The Lanting (Orchid) Pavilion, in Shaoxing © 2016 Karen Rubin/goingplacesfarandnear.com.

From the village, it is a short ride to Lanting Pavilion, known as the Orchid Pavilion, at the base of Lanzhu Mountain. In ancient times, Goujian, the Yue King, planted orchids. The site is even more revered as a center for China’s most important calligraphy, displayed in a park-like setting and in a Calligraphy museum. In 353 AD, the famous calligrapher Wang Xizhi and others assembled in this serene setting, and were inspired to write the famous “Preface to Lanting Pavilion Collection of Literary Writings.” It has become a place where the sages of Chinese calligraphy resided, known as “one preface, three tablets and eight scenes.” Now Shaoxing city holds a calligraphy festival every year, drawing famous calligraphers from around the world.

Shaoxing is an important city, noted for its rivers, bridges, and lakes making for lovely scenery, and for several key figures: Lu Xun, a great modern writer and thinker grew up here and there is a memorial and museum to him. Chou En Lai, the former premier of China, also grew up in Shaoxing, and you can visit his ancestral residence.

More to See

There is so much more to see through Zhejiang Province, which offers five major historic and cultural cities; 70 historic and cultural relics; more than 140 museums including The Zhejiang Provincial Museum, originally built in 1929, housed in a villa with a garden which has a collection of more than 100,000 cultural relics; and a Hemudu Primitive Culture Museum.

I am intrigued also to return to Zhejiang Province to visit the city of Ningbo, where 7,000 years ago, the Hemudu culture in the New Stone Age was established; the port city has been important to trade and transport for the millennia and was the starting point in the Ceramics Route and the Silk Route. The Tianyige Library, dating from the Ming Dynasty in the 1560s, is the oldest library in China; it offers a museum that preserves books, gardening arts, Majian culture and Ningbo folk culture. There is also the Fenghua Xikou Scenic District, which offers a Xuedou Mountain Scenic Area, known for its natural valleys and waterfalls, and the Xikou Ancient Town, famous for its ancient temples and pagodas. There is also the former residence of Chiang Kai-shek in Xikou.

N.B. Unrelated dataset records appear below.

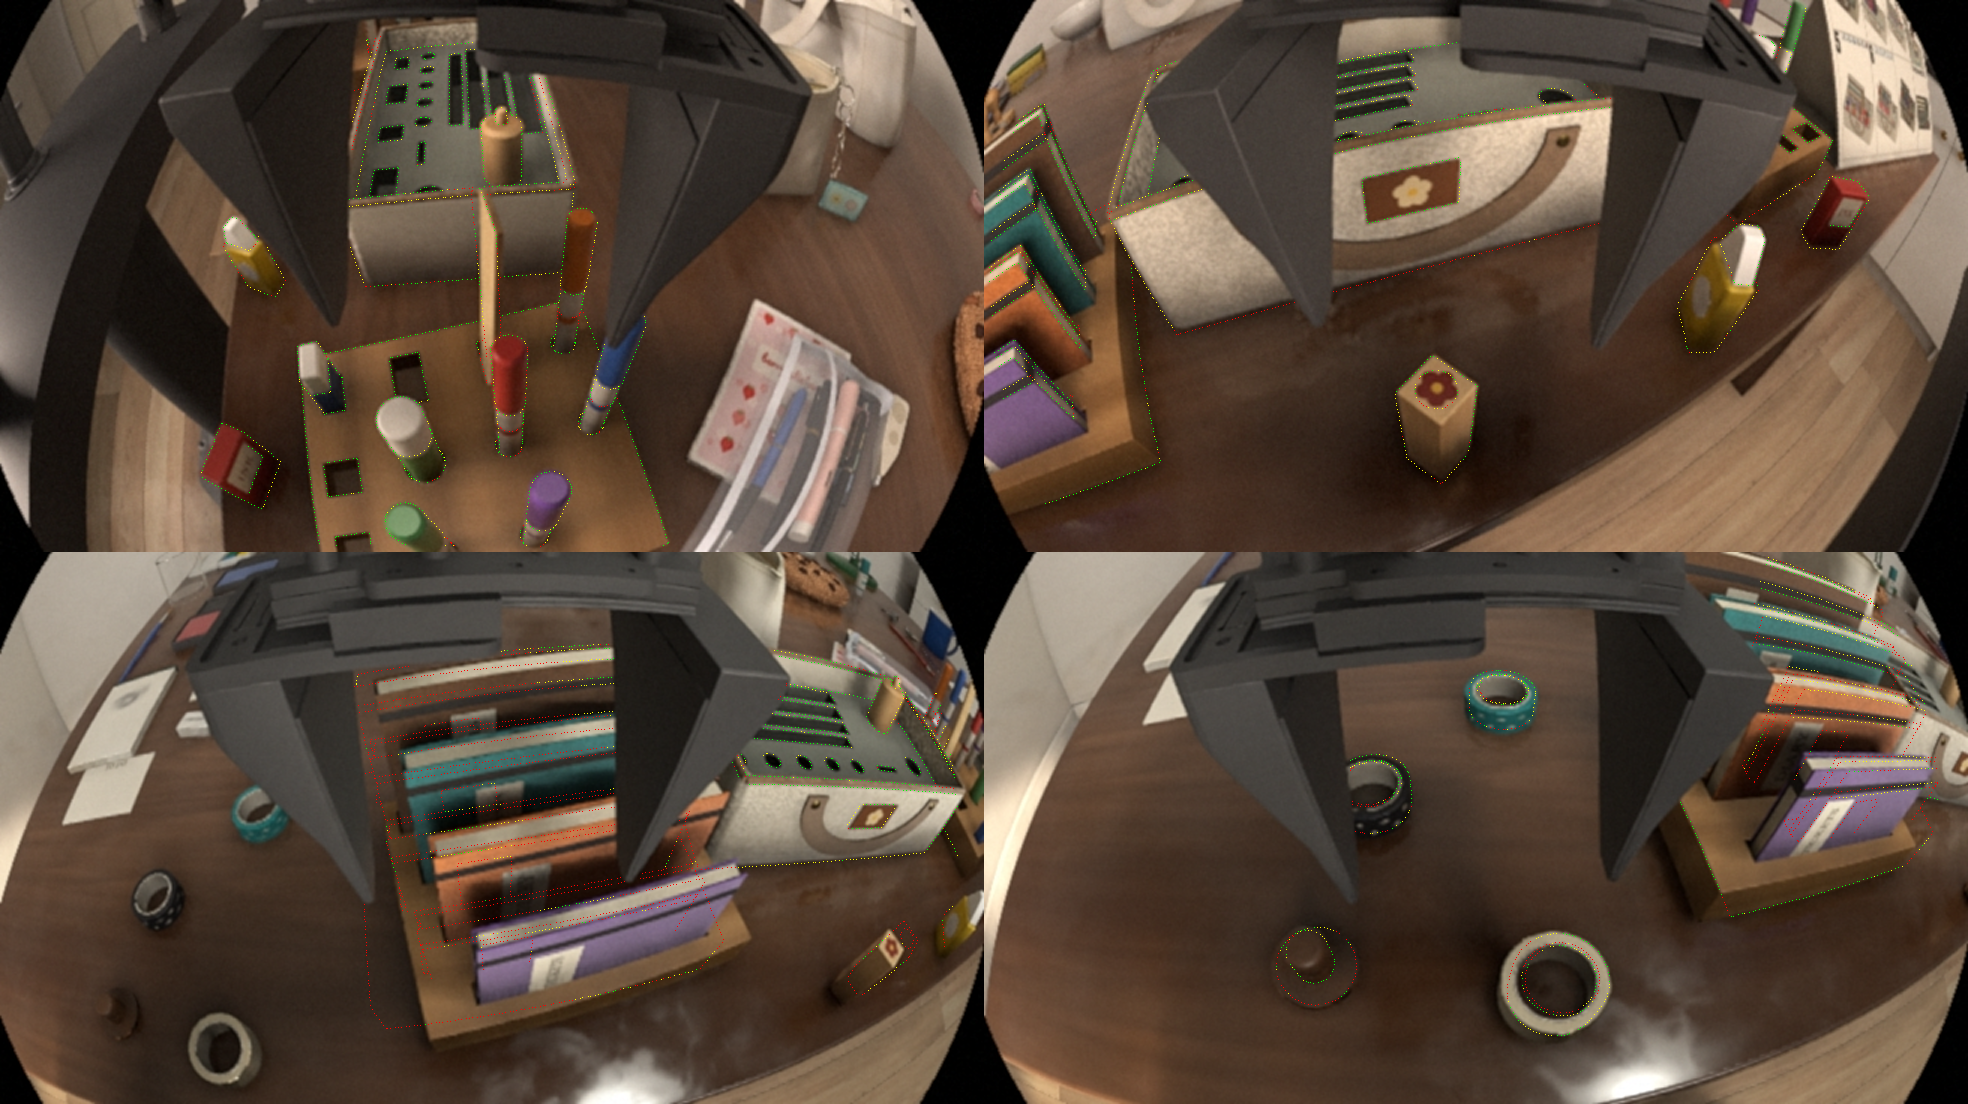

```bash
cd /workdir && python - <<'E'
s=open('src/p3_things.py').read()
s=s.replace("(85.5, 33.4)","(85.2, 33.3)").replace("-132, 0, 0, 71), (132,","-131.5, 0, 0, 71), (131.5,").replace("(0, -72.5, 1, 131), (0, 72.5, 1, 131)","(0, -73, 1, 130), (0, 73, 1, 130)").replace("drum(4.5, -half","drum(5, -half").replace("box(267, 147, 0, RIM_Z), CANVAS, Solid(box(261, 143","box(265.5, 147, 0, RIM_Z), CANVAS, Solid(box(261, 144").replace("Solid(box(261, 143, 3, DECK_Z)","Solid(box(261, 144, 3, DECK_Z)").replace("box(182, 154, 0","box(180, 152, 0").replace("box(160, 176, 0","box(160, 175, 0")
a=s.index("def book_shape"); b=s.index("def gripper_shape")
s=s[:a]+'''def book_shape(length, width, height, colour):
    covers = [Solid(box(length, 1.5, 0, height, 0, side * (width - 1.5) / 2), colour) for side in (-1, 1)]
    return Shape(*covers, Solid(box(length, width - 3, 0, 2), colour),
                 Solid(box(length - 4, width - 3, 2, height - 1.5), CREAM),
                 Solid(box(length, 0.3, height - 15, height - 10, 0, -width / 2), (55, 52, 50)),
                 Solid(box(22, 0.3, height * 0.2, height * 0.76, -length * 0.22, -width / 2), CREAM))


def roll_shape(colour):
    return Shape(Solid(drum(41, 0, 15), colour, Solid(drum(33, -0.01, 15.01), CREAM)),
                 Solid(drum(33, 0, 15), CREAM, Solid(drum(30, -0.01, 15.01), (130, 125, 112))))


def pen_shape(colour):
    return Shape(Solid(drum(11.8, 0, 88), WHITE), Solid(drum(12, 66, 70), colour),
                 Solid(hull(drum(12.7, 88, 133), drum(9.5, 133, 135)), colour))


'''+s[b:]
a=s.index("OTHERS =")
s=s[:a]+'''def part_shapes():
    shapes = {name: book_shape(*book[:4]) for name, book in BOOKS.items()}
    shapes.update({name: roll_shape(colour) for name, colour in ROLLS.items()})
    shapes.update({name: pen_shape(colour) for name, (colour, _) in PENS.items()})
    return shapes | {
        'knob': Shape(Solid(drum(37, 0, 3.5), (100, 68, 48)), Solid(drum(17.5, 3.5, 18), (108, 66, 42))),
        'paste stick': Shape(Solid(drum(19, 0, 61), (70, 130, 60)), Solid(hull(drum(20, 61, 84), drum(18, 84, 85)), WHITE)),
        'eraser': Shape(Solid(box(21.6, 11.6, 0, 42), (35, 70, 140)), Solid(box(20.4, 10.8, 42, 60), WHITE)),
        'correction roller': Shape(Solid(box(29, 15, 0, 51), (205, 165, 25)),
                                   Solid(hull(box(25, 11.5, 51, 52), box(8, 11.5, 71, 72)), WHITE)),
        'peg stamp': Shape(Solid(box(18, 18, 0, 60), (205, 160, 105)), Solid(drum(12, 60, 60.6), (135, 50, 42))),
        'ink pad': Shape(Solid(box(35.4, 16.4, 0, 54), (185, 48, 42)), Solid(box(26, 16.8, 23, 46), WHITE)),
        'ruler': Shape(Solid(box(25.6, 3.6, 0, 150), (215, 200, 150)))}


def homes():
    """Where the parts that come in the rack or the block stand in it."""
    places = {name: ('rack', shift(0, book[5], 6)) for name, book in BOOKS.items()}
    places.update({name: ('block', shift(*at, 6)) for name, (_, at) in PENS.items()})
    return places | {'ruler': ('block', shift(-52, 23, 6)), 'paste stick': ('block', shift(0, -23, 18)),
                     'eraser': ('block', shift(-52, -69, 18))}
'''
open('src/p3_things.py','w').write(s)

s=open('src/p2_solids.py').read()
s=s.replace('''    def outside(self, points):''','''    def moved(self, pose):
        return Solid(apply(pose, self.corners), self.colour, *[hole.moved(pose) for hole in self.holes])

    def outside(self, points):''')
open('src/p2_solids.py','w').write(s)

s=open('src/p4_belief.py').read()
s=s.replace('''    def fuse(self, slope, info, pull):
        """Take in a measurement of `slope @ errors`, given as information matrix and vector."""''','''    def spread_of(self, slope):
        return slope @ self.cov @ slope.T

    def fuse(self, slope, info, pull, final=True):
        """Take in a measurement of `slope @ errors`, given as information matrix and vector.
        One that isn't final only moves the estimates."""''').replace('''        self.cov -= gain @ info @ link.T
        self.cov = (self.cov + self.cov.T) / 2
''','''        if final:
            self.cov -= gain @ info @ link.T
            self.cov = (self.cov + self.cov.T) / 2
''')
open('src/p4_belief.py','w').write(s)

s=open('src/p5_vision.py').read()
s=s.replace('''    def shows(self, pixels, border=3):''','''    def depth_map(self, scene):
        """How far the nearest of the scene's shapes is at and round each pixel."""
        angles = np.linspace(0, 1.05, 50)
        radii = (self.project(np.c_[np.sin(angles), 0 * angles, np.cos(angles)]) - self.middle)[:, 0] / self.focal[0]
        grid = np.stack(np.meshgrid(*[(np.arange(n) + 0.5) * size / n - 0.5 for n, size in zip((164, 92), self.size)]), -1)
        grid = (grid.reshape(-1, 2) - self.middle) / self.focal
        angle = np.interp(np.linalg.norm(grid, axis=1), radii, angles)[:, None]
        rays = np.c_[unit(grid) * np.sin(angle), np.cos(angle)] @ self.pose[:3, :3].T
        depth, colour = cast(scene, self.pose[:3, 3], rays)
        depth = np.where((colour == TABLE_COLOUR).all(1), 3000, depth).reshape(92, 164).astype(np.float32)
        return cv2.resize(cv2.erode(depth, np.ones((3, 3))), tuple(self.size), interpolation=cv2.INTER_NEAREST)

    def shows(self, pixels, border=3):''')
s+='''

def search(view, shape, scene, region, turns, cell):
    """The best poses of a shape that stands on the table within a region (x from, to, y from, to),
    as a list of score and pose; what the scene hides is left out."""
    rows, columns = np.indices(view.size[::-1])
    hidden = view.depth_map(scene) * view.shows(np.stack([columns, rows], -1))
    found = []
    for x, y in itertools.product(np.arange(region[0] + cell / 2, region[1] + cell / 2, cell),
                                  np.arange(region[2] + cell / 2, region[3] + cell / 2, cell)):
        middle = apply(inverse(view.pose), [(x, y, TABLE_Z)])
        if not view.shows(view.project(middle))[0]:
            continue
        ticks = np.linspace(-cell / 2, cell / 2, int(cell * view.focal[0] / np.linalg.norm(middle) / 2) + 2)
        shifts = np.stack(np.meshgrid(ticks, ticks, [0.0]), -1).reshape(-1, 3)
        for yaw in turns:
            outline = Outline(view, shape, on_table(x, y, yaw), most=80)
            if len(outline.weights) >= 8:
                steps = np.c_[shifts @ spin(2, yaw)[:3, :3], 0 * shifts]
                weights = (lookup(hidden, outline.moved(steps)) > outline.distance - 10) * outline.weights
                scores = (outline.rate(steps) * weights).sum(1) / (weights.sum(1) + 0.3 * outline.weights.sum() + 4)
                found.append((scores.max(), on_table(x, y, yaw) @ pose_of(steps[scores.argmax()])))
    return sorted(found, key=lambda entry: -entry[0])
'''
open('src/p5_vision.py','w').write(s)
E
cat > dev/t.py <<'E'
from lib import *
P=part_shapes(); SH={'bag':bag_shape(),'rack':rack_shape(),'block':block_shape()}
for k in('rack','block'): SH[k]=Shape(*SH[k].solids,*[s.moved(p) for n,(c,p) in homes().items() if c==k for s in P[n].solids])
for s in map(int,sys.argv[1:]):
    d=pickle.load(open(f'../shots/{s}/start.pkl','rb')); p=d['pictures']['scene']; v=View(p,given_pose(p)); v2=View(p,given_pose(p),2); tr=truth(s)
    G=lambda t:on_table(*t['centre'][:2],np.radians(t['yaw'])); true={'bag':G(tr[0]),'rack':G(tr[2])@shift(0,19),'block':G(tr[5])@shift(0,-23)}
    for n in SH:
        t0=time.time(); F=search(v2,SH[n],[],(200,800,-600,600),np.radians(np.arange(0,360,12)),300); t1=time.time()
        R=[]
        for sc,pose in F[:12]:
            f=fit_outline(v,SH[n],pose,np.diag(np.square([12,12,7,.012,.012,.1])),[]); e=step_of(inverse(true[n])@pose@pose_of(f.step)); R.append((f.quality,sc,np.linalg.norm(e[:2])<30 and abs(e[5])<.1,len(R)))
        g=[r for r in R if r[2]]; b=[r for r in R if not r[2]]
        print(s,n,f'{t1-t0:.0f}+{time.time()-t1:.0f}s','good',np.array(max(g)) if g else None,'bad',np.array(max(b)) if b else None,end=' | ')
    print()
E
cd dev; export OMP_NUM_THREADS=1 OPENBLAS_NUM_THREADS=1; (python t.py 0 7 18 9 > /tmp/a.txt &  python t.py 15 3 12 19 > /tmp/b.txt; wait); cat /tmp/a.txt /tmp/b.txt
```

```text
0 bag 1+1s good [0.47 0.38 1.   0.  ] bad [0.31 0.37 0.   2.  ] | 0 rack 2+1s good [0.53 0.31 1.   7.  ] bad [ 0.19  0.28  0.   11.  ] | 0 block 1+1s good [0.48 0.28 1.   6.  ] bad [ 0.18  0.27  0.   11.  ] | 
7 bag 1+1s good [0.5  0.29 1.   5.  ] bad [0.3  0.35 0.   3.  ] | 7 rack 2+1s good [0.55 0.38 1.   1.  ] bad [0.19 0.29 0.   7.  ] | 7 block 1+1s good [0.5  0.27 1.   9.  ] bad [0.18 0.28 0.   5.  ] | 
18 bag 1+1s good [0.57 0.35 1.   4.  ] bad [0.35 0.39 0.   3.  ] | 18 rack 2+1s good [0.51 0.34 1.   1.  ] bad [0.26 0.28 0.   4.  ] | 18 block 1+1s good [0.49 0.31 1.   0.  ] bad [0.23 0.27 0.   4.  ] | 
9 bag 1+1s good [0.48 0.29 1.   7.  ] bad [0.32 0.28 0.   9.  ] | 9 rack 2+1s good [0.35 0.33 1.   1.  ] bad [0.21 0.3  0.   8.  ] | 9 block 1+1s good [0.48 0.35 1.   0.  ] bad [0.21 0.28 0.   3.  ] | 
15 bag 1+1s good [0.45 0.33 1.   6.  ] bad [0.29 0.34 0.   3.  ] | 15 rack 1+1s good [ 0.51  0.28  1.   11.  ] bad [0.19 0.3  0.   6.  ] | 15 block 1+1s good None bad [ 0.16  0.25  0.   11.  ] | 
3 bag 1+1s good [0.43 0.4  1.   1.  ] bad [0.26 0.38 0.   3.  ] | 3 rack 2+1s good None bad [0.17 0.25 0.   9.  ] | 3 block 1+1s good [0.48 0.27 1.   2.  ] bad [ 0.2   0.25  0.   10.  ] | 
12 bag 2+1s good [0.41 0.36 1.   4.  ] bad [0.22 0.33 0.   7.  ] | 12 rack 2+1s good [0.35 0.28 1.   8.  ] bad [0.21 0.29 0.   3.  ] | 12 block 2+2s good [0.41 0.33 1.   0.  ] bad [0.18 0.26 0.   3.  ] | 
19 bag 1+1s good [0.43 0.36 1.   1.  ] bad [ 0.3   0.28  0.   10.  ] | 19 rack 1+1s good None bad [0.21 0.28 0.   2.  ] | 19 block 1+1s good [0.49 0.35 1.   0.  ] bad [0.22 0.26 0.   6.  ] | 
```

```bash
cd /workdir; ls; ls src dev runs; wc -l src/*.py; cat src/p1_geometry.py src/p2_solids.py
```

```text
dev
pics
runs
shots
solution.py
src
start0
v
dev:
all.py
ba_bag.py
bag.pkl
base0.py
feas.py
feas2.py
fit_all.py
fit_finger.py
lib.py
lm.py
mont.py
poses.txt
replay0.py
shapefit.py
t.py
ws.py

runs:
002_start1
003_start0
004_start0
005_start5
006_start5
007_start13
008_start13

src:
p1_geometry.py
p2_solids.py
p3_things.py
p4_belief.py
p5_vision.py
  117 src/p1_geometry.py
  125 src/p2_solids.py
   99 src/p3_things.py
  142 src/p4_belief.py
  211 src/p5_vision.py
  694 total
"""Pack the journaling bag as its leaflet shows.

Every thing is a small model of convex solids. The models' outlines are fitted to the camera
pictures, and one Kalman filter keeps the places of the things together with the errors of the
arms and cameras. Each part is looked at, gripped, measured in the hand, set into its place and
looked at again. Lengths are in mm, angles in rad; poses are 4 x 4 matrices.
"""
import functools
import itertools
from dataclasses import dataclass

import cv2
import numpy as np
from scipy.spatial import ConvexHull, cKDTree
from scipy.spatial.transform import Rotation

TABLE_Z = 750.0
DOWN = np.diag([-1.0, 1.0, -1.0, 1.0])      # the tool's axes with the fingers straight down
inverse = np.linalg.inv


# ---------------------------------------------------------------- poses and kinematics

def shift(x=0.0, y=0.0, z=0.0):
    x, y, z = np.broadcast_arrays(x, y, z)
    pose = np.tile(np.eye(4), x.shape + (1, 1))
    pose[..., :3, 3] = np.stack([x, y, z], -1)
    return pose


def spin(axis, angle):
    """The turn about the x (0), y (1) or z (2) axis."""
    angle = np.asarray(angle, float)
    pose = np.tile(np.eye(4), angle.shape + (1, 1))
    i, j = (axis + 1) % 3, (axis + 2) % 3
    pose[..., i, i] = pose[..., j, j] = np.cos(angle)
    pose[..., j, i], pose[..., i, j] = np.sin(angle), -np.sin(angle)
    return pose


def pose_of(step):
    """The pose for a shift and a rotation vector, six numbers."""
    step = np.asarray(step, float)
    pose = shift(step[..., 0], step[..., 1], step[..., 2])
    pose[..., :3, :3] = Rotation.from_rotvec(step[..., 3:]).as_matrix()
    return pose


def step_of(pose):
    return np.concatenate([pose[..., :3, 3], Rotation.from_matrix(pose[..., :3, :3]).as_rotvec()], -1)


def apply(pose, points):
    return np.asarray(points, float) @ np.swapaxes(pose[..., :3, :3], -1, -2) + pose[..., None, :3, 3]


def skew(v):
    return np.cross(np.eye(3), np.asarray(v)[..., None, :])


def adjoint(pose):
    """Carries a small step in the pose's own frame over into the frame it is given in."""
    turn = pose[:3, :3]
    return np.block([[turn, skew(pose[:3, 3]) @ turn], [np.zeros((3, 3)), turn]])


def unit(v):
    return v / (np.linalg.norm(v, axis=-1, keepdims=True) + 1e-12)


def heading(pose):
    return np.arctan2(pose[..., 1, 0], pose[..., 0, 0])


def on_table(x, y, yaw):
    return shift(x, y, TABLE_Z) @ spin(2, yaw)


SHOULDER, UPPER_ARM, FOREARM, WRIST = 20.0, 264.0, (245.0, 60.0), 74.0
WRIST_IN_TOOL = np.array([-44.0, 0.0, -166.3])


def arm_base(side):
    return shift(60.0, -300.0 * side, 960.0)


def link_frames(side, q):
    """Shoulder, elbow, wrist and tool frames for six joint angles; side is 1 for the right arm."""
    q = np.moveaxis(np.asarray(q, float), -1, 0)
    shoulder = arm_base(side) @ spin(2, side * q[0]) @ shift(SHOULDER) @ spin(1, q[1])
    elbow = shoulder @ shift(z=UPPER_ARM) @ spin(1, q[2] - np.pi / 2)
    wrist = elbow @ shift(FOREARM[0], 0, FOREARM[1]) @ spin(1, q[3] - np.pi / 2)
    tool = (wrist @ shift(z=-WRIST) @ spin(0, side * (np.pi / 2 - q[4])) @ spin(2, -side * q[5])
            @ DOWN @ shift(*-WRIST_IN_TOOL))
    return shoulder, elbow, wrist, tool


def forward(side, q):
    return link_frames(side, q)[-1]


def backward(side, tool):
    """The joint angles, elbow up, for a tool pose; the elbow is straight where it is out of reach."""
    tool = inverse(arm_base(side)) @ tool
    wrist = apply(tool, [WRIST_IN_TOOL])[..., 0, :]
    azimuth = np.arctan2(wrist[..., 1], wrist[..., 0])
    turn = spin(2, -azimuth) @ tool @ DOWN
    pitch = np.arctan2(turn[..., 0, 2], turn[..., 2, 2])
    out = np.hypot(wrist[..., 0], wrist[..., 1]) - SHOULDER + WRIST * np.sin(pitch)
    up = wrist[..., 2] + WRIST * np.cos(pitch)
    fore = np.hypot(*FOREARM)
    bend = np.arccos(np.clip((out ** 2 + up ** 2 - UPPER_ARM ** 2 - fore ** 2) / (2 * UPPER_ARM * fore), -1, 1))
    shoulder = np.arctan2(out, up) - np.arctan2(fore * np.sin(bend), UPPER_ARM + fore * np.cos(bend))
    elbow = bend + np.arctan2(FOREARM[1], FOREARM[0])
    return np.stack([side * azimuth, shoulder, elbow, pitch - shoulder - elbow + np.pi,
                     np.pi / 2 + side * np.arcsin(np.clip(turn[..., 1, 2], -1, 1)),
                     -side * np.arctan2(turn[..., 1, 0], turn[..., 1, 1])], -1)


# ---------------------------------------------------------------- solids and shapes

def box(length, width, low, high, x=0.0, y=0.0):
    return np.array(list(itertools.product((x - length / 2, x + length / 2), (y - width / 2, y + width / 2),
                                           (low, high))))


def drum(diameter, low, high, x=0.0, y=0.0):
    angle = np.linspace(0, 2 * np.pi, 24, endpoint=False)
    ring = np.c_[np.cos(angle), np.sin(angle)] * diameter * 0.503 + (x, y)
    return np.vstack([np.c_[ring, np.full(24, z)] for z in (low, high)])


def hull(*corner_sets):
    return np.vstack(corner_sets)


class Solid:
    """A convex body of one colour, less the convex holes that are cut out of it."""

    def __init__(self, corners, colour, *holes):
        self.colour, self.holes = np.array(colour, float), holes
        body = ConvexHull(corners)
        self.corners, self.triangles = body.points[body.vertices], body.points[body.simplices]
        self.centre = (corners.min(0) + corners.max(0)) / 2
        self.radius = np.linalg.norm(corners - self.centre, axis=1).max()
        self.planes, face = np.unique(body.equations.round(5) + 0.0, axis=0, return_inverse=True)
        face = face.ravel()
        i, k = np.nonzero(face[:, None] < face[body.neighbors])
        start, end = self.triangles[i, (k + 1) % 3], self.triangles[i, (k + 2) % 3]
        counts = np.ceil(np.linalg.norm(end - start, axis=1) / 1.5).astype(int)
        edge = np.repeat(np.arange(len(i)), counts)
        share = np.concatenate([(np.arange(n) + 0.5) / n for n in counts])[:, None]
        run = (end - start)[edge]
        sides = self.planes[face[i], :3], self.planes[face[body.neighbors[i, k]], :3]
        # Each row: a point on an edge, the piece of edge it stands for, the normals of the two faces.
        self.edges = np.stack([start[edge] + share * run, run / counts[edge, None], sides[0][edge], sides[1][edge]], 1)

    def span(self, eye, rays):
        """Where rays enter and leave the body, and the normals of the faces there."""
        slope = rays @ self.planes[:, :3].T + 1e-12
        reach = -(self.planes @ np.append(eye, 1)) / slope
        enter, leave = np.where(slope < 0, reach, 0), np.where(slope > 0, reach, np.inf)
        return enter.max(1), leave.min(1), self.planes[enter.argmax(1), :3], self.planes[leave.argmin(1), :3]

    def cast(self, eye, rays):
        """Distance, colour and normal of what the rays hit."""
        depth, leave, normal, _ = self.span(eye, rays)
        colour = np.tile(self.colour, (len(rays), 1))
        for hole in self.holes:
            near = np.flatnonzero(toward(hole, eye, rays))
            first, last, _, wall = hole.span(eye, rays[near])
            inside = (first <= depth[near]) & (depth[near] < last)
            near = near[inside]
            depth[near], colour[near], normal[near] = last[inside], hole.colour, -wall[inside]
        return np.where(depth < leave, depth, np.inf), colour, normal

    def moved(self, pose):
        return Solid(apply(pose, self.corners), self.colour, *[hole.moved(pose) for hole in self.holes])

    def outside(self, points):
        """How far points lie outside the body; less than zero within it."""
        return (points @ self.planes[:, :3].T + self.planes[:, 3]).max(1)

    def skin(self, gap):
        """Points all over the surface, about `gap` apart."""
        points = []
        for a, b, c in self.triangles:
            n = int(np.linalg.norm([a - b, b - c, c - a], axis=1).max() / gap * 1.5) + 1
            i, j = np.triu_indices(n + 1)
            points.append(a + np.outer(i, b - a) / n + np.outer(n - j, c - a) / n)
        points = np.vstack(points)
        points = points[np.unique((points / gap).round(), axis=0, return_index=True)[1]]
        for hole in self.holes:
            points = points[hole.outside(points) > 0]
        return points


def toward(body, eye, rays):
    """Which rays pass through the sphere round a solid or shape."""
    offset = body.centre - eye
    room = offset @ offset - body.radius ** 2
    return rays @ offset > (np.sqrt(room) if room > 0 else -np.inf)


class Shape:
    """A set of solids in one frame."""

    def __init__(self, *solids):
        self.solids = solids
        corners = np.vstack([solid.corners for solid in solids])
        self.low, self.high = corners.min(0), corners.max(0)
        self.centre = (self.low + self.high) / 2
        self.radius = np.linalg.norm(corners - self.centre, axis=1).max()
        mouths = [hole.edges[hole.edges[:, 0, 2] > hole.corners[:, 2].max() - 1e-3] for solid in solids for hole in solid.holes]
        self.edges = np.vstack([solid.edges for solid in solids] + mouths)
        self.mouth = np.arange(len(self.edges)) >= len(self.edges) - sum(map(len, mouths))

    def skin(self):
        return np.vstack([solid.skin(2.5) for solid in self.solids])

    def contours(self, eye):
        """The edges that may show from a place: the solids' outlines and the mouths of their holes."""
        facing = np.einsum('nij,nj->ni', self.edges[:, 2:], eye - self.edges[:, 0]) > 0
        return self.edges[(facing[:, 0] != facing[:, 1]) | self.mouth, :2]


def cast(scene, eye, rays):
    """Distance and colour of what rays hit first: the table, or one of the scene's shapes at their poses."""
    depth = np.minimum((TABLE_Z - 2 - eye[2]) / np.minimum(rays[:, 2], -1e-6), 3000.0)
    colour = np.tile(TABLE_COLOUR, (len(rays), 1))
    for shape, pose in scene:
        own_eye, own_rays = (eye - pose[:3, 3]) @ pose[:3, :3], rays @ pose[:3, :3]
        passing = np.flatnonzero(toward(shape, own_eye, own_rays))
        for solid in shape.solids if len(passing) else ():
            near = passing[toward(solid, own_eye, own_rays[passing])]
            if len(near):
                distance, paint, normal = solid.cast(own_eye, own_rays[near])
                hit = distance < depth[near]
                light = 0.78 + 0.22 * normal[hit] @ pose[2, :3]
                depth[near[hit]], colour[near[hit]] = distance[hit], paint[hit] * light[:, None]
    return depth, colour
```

Wenzhou, another important trading port, offers a charming river town. Mount Yandang, formed 120 billion years ago from acid lava from erupting volcanoes, presents a scenery of “grotesque” rocks, cliffs, dingles, caves, waterfalls and lakes, and is known as a “Museum of Nature.”

Quzhou offers one of only two Confucian shrines in China. This one was reopened to the public in July 2000. Here, too, is the Longyou Rock Caves, completely underground, where the origins of abstract drawings on the rocks are still unknown.

Another area that prompts a return visit is Taizhou and the Tiantai Mountain, located on the eastern coast of Zhejiang. Taizhou is a newly emerging tourist city, with beaches and hills, the Shiliang Waterfalls, and the Linhai Great Wall, built before the Great Wall in Beijing.

There is so much more to see in Hangzhou and Zhejiang Province than I could possibly do in the five days, and I look forward to returning. Several tour companies offer itineraries, such as a 10-day Zhejiang Highlights bus tour.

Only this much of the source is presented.